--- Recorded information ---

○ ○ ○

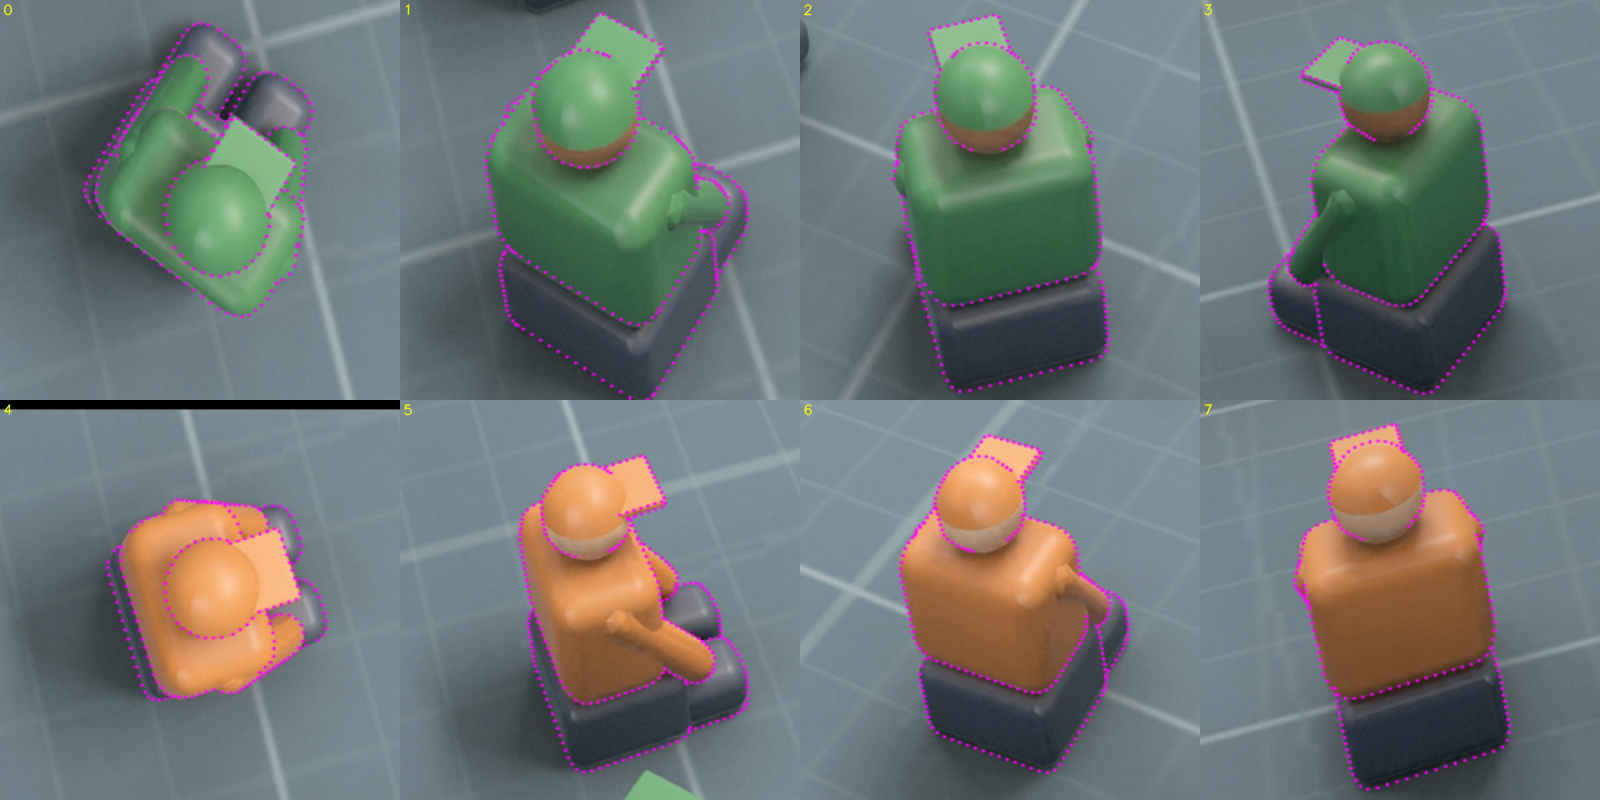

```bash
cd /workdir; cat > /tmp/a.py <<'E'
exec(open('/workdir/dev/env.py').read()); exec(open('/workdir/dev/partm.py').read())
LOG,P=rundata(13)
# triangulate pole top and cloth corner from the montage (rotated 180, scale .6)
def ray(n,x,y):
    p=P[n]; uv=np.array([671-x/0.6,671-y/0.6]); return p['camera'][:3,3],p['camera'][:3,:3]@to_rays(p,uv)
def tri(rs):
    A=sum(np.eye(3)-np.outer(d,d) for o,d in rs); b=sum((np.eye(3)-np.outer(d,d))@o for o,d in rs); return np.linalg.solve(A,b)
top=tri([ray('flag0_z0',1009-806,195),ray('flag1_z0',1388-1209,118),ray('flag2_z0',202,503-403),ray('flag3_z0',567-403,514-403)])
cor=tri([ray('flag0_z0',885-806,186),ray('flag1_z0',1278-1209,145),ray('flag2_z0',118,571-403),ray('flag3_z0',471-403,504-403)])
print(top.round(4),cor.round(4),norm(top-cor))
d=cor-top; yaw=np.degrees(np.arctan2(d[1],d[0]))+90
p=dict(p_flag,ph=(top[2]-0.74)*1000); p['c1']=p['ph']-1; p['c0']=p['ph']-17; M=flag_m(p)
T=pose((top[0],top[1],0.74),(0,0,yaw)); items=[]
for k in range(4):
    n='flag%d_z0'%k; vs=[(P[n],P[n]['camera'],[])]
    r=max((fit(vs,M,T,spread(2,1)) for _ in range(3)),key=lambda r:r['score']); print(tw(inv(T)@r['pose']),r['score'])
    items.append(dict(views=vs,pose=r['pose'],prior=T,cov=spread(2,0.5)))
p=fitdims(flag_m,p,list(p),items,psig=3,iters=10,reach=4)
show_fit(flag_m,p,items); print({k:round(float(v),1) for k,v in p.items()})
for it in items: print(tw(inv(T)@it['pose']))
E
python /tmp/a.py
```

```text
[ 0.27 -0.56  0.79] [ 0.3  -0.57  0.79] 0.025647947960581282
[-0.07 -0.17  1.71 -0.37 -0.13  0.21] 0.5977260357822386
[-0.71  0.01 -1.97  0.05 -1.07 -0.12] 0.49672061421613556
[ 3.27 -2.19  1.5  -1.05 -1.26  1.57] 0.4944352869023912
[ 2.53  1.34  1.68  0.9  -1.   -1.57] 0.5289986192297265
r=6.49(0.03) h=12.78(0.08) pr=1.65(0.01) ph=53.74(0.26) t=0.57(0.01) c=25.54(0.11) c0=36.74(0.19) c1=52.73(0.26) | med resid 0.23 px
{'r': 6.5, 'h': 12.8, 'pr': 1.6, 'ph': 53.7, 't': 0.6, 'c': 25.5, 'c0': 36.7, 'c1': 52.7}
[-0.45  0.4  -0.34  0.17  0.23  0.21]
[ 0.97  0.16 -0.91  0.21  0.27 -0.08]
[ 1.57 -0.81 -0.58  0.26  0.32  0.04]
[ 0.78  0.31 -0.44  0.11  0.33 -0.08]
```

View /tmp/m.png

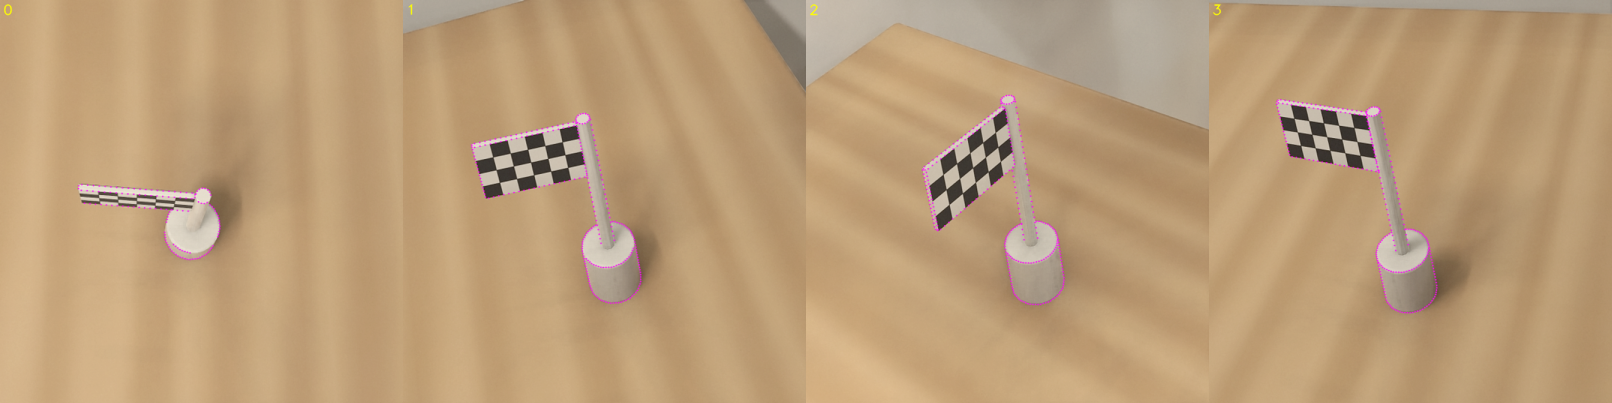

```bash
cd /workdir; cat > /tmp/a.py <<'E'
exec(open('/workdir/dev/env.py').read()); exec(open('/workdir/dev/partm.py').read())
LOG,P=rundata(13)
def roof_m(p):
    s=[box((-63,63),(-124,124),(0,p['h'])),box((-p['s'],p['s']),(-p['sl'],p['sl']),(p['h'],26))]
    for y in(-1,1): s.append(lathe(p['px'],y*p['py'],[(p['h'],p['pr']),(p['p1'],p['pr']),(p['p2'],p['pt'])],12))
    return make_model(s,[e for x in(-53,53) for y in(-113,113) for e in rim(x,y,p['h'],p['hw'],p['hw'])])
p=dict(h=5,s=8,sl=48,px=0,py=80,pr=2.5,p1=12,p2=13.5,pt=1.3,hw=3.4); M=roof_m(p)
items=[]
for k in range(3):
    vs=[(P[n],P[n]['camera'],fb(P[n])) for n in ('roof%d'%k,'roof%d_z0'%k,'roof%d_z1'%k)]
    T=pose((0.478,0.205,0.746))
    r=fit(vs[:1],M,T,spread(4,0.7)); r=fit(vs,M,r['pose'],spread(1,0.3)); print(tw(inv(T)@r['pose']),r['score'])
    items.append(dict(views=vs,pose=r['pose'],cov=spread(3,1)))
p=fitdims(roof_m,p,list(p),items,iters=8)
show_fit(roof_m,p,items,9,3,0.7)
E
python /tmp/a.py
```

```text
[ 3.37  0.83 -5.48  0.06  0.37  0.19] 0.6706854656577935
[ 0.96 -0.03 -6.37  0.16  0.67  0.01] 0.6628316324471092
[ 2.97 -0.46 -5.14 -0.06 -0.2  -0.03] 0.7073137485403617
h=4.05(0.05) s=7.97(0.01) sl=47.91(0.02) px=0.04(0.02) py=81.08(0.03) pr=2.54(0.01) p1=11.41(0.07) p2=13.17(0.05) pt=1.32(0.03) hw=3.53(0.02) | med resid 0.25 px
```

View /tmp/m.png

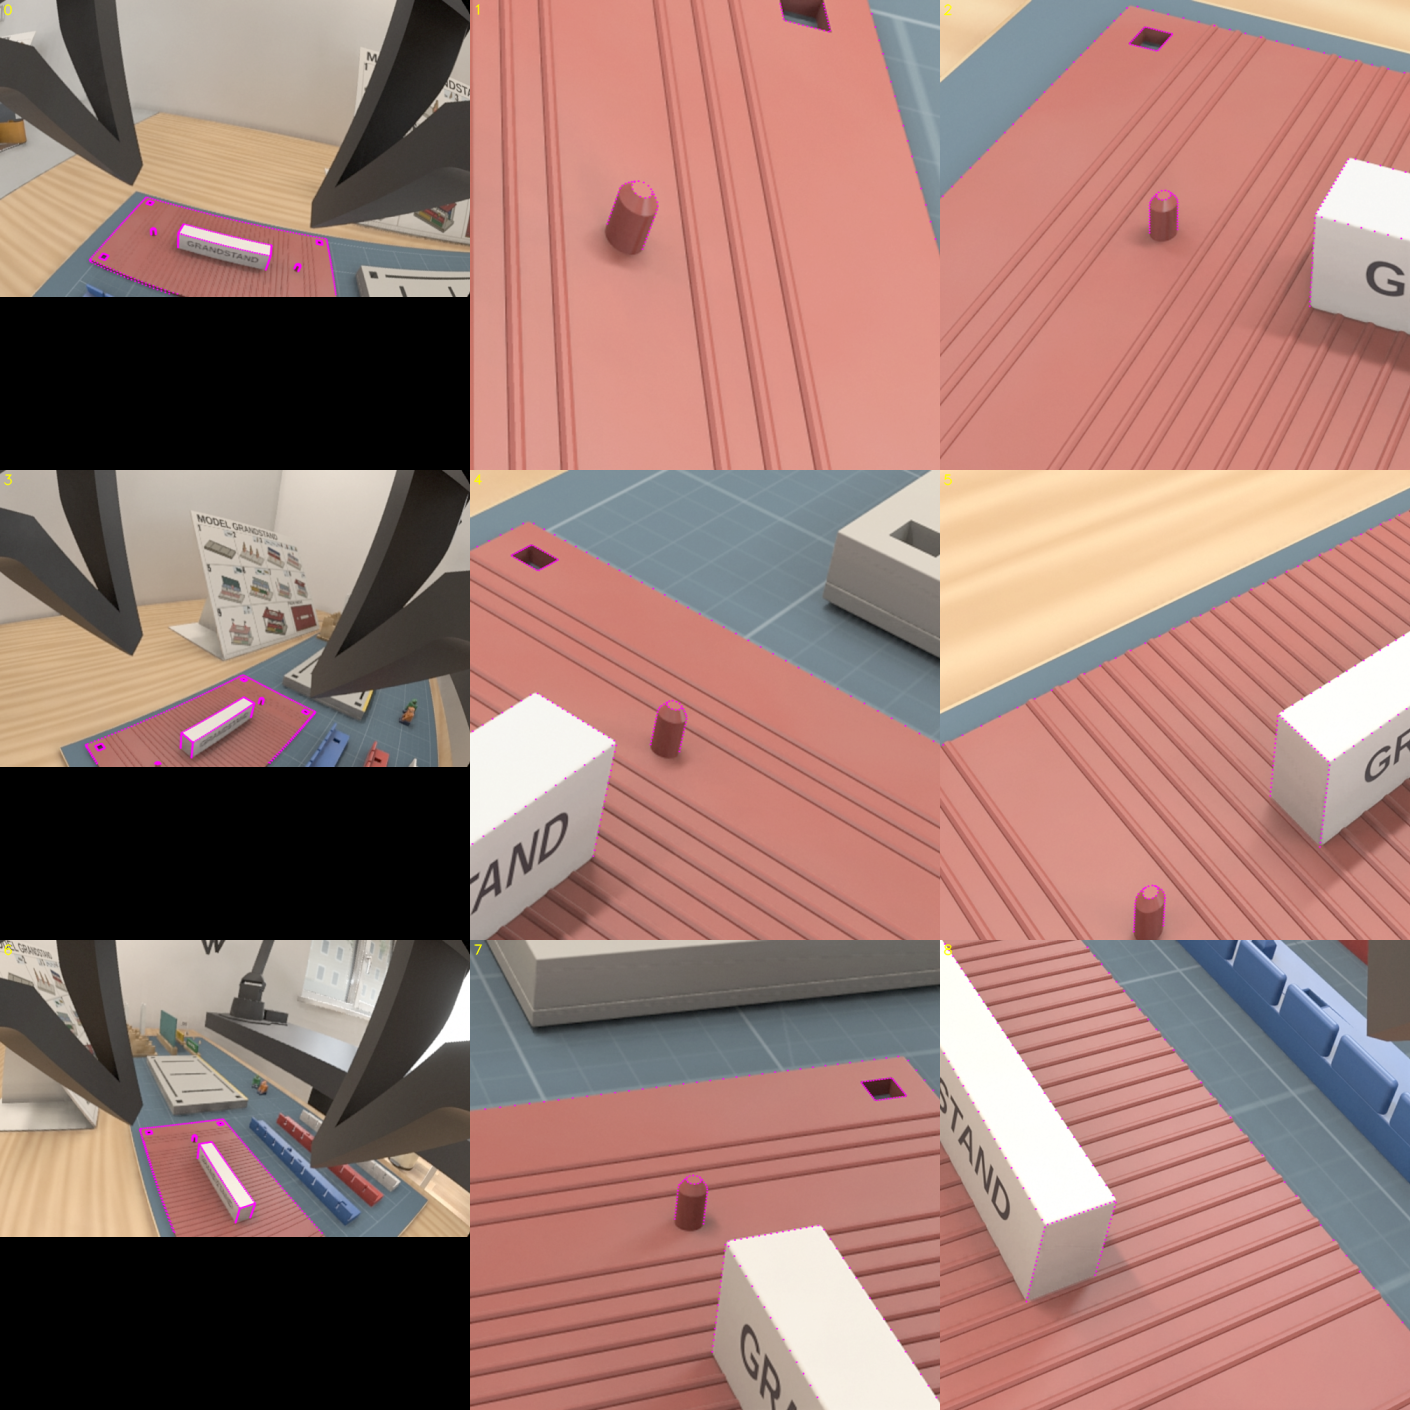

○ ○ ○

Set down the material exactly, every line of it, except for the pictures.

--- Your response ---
```bash
cd /workdir; cat > /tmp/a.py <<'E'
exec(open('/workdir/dev/env.py').read()); exec(open('/workdir/dev/partm.py').read())
LOG,P=rundata(13)
# triangulate pole top and cloth corner from the montage (rotated 180, scale .6)
def ray(n,x,y):
    p=P[n]; uv=np.array([671-x/0.6,671-y/0.6]); return p['camera'][:3,3],p['camera'][:3,:3]@to_rays(p,uv)
def tri(rs):
    A=sum(np.eye(3)-np.outer(d,d) for o,d in rs); b=sum((np.eye(3)-np.outer(d,d))@o for o,d in rs); return np.linalg.solve(A,b)
top=tri([ray('flag0_z0',1009-806,195),ray('flag1_z0',1388-1209,118),ray('flag2_z0',202,503-403),ray('flag3_z0',567-403,514-403)])
cor=tri([ray('flag0_z0',885-806,186),ray('flag1_z0',1278-1209,145),ray('flag2_z0',118,571-403),ray('flag3_z0',471-403,504-403)])
print(top.round(4),cor.round(4),norm(top-cor))
d=cor-top; yaw=np.degrees(np.arctan2(d[1],d[0]))+90
p=dict(p_flag,ph=(top[2]-0.74)*1000); p['c1']=p['ph']-1; p['c0']=p['ph']-17; M=flag_m(p)
T=pose((top[0],top[1],0.74),(0,0,yaw)); items=[]
for k in range(4):
    n='flag%d_z0'%k; vs=[(P[n],P[n]['camera'],[])]
    r=max((fit(vs,M,T,spread(2,1)) for _ in range(3)),key=lambda r:r['score']); print(tw(inv(T)@r['pose']),r['score'])
    items.append(dict(views=vs,pose=r['pose'],prior=T,cov=spread(2,0.5)))
p=fitdims(flag_m,p,list(p),items,psig=3,iters=10,reach=4)
show_fit(flag_m,p,items); print({k:round(float(v),1) for k,v in p.items()})
for it in items: print(tw(inv(T)@it['pose']))
E
python /tmp/a.py
```

```text
[ 0.27 -0.56  0.79] [ 0.3  -0.57  0.79] 0.025647947960581282
[-0.07 -0.17  1.71 -0.37 -0.13  0.21] 0.5977260357822386
[-0.71  0.01 -1.97  0.05 -1.07 -0.12] 0.49672061421613556
[ 3.27 -2.19  1.5  -1.05 -1.26  1.57] 0.4944352869023912
[ 2.53  1.34  1.68  0.9  -1.   -1.57] 0.5289986192297265
r=6.49(0.03) h=12.78(0.08) pr=1.65(0.01) ph=53.74(0.26) t=0.57(0.01) c=25.54(0.11) c0=36.74(0.19) c1=52.73(0.26) | med resid 0.23 px
{'r': 6.5, 'h': 12.8, 'pr': 1.6, 'ph': 53.7, 't': 0.6, 'c': 25.5, 'c0': 36.7, 'c1': 52.7}
[-0.45  0.4  -0.34  0.17  0.23  0.21]
[ 0.97  0.16 -0.91  0.21  0.27 -0.08]
[ 1.57 -0.81 -0.58  0.26  0.32  0.04]
[ 0.78  0.31 -0.44  0.11  0.33 -0.08]
```

View /tmp/m.png


```bash
cd /workdir; cat > /tmp/a.py <<'E'
exec(open('/workdir/dev/env.py').read()); exec(open('/workdir/dev/partm.py').read())
LOG,P=rundata(13)
def roof_m(p):
    s=[box((-63,63),(-124,124),(0,p['h'])),box((-p['s'],p['s']),(-p['sl'],p['sl']),(p['h'],26))]
    for y in(-1,1): s.append(lathe(p['px'],y*p['py'],[(p['h'],p['pr']),(p['p1'],p['pr']),(p['p2'],p['pt'])],12))
    return make_model(s,[e for x in(-53,53) for y in(-113,113) for e in rim(x,y,p['h'],p['hw'],p['hw'])])
p=dict(h=5,s=8,sl=48,px=0,py=80,pr=2.5,p1=12,p2=13.5,pt=1.3,hw=3.4); M=roof_m(p)
items=[]
for k in range(3):
    vs=[(P[n],P[n]['camera'],fb(P[n])) for n in ('roof%d'%k,'roof%d_z0'%k,'roof%d_z1'%k)]
    T=pose((0.478,0.205,0.746))
    r=fit(vs[:1],M,T,spread(4,0.7)); r=fit(vs,M,r['pose'],spread(1,0.3)); print(tw(inv(T)@r['pose']),r['score'])
    items.append(dict(views=vs,pose=r['pose'],cov=spread(3,1)))
p=fitdims(roof_m,p,list(p),items,iters=8)
show_fit(roof_m,p,items,9,3,0.7)
E
python /tmp/a.py
```

```text
[ 3.37  0.83 -5.48  0.06  0.37  0.19] 0.6706854656577935
[ 0.96 -0.03 -6.37  0.16  0.67  0.01] 0.6628316324471092
[ 2.97 -0.46 -5.14 -0.06 -0.2  -0.03] 0.7073137485403617
h=4.05(0.05) s=7.97(0.01) sl=47.91(0.02) px=0.04(0.02) py=81.08(0.03) pr=2.54(0.01) p1=11.41(0.07) p2=13.17(0.05) pt=1.32(0.03) hw=3.53(0.02) | med resid 0.25 px
```

View /tmp/m.png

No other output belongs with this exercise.